AMSTERDAM/UTRECHT - De werkgevers hoeven zich geen zorgen te maken. De vakbonden zullen in de sectoren en bedrijven waar het economisch slechter gaat "hun verantwoordelijkheid nemen" en ondernemers niet het vel over de oren halen.
Dat was de boodschap gisteren van de vakcentrales FNV en CNV in de aanloop naar het al veelbesproken cao-seizoen 2002. Beide vakorganisaties raadpleegden hun bonden over een eventuele koerswijziging als gevolg van de economische tegenwind en de daaraan verbonden oproep van de werkgeversorganisaties VNO-NCW en MKB-Nederland de lonen te matigen, respectievelijk te bevriezen. De sociale partners proberen aanstaande donderdag tijdens het traditionele Najaarsoverleg met het kabinet definitief op één lijn te komen. De FNV houdt, zoals verwacht, onverstoorbaar vast aan een looneis van maximaal 4%. De vakcentrale voelde zich gesterkt door een recent NIPO-onderzoek waaruit blijkt dat ruim de helft van alle werknemers onder de huidige omstandigheden 4% meer loon acceptabel vindt. Cao-coördinator Henk van der Kolk sprak over een "gecoördineerd loonbeleid met forse differentiatie daar waar het slechter gaat, maar nooit lager dan de inflatie". Het Centraal Planbureau verwacht voor volgend jaar een inflatie van ongeveer 2,5%.

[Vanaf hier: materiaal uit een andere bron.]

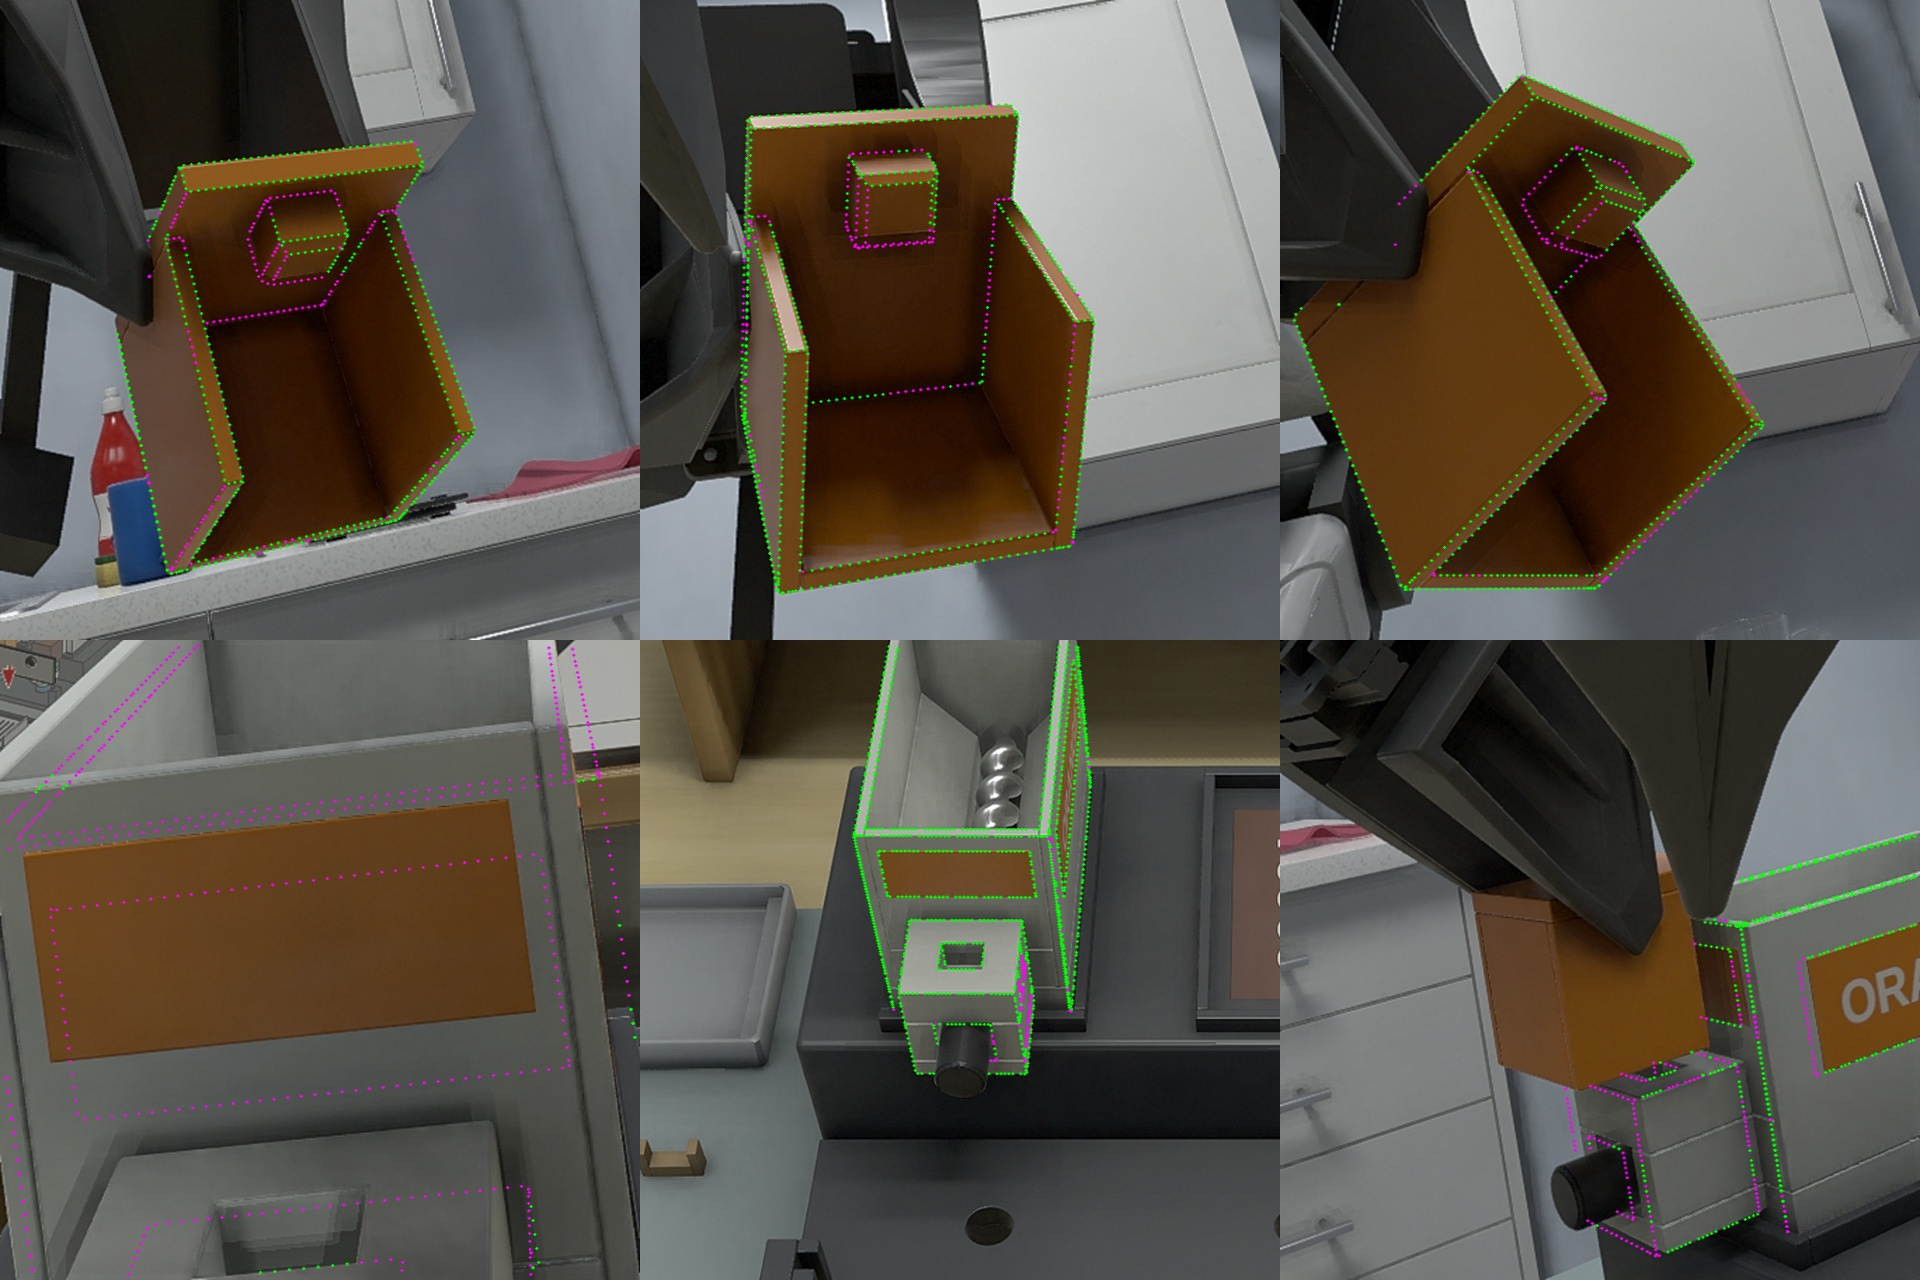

Het CNV redeneert juist van onder naar boven. Voorzitter Doekle Terpstra coördineert niet, zoals de FNV, maar ádviseert zijn achterban uit te gaan van een bandbreedte van minimaal 2,25% en maximaal 4%. "De economische seinen staan op rood en daarom heeft maatwerk per sector de voorkeur. Maar onze onderhandelaars zullen dus minimaal voor koopkrachtbehoud vechten. Daarnaast zijn uitschieters van 4% zoals bij de overheid heel goed denkbaar", aldus Terpstra.
Beide vakcentrales hebben er de laatste dagen duidelijk alles aan gedaan om één front te vormen richting werkgevers. "Zonder verlies van eigen identiteit zullen de CNV en FNV-bonden elkaar tijdens de cao-rondes ongetwijfeld in het midden vinden", zei FNV-voorzitter Lodewijk de Waal.